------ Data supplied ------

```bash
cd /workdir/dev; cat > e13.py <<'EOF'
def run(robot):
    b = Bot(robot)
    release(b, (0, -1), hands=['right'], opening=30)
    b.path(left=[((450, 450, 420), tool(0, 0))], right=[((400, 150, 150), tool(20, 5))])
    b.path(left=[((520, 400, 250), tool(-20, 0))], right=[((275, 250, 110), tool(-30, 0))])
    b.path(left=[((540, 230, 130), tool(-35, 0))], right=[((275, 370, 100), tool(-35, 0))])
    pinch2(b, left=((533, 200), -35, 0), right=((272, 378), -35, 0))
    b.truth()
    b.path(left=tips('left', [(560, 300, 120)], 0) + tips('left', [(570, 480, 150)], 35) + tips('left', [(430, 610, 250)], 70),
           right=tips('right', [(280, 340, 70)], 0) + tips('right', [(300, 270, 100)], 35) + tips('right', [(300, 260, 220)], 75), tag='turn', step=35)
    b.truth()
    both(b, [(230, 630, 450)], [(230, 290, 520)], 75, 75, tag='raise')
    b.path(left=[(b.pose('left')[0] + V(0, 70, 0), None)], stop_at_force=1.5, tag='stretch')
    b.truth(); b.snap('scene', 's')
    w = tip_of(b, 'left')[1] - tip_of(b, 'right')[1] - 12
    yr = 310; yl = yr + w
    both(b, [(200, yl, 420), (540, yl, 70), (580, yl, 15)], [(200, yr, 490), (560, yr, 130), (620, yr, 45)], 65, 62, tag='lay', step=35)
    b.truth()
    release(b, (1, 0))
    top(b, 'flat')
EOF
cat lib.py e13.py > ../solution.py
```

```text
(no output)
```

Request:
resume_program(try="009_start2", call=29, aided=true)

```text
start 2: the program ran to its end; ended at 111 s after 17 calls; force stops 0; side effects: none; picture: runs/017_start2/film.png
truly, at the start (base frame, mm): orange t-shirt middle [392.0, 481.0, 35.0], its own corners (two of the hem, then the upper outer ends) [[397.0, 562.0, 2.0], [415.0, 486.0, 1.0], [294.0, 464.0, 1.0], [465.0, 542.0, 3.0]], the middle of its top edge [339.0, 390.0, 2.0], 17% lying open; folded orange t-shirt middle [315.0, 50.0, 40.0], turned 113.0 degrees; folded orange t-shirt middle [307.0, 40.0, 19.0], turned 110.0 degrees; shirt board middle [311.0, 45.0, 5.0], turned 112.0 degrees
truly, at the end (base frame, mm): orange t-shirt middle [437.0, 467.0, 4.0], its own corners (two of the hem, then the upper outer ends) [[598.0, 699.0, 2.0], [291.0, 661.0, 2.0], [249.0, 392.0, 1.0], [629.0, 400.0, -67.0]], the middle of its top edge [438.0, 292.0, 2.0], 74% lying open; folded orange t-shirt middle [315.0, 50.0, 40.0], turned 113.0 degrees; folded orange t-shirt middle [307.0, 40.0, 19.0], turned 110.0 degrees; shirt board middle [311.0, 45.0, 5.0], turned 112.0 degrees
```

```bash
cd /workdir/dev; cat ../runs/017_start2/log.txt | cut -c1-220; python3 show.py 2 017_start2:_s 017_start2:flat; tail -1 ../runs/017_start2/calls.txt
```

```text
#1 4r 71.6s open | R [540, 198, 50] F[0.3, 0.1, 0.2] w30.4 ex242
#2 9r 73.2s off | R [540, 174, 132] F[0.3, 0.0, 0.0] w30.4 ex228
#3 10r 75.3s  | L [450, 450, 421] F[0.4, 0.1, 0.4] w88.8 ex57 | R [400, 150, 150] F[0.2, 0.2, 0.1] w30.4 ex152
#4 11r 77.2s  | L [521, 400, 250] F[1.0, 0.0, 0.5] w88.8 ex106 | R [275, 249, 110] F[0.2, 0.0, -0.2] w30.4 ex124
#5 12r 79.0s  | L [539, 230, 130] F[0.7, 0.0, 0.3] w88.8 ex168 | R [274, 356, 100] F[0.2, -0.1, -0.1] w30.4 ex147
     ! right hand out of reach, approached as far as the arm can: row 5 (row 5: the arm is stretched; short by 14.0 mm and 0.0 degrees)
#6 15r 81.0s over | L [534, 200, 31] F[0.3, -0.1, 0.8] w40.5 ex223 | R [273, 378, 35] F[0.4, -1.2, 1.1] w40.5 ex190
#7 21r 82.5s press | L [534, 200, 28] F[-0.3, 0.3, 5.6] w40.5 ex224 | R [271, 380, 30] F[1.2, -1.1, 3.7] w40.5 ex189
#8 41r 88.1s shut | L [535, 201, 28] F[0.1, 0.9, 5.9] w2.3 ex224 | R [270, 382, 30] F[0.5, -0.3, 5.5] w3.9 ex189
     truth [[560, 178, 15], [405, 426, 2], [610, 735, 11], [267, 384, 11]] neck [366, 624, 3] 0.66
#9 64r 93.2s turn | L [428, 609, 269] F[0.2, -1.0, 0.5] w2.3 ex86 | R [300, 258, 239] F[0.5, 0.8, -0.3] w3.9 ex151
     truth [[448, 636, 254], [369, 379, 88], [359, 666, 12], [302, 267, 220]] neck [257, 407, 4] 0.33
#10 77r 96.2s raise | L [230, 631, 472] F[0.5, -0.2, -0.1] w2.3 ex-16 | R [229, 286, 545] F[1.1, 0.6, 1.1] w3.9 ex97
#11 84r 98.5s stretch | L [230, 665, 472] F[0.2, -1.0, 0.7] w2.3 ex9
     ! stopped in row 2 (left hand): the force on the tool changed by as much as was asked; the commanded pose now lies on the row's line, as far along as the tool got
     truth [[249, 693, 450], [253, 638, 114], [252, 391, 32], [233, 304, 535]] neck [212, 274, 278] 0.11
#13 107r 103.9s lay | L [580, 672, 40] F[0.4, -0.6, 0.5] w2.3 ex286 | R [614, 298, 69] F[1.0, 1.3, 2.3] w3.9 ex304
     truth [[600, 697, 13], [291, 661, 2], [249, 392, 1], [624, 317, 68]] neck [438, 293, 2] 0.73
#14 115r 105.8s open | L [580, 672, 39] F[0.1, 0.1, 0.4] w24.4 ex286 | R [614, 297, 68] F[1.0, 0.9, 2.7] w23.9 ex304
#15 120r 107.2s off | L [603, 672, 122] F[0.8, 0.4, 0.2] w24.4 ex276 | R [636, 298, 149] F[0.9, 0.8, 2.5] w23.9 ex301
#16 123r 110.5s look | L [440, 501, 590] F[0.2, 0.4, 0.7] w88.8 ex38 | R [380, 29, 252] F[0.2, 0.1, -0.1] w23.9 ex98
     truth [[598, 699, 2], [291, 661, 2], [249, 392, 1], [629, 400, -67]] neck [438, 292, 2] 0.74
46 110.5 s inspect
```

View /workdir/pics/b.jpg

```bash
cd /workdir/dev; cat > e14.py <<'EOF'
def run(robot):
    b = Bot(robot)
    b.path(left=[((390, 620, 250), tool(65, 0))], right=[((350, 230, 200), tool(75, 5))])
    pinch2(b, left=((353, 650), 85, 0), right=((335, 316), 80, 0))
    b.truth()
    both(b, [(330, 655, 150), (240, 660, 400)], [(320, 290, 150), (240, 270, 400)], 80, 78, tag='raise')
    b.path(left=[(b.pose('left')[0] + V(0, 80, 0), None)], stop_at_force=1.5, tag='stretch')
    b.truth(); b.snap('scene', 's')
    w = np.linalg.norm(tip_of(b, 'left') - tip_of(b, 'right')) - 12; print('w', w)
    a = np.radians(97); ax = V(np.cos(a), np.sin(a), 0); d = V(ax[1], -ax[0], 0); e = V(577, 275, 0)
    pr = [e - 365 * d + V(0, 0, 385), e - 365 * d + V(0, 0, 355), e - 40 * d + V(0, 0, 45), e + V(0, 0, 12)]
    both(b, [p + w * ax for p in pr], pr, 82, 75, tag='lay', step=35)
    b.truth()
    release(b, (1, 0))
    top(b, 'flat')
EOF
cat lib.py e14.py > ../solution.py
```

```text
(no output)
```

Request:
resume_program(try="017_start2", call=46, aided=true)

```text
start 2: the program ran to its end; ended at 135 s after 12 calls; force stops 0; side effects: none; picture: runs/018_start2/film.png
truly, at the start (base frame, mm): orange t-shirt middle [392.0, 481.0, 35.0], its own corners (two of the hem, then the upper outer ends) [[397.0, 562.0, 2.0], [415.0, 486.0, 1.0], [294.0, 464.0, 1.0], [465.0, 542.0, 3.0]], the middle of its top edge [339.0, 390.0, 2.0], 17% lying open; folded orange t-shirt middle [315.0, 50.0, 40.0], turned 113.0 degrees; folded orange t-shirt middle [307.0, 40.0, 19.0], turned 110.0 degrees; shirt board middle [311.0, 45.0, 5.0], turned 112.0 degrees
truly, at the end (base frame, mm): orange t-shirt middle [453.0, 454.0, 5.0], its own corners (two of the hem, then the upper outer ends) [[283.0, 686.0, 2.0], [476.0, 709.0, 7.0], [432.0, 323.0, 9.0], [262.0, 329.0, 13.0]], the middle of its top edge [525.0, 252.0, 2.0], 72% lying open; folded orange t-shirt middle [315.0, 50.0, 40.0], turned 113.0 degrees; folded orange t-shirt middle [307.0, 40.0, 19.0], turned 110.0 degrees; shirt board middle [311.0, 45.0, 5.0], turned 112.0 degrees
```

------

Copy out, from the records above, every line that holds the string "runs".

start 2: the program ran to its end; ended at 111 s after 17 calls; force stops 0; side effects: none; picture: runs/017_start2/film.png
cd /workdir/dev; cat ../runs/017_start2/log.txt | cut -c1-220; python3 show.py 2 017_start2:_s 017_start2:flat; tail -1 ../runs/017_start2/calls.txt
start 2: the program ran to its end; ended at 135 s after 12 calls; force stops 0; side effects: none; picture: runs/018_start2/film.png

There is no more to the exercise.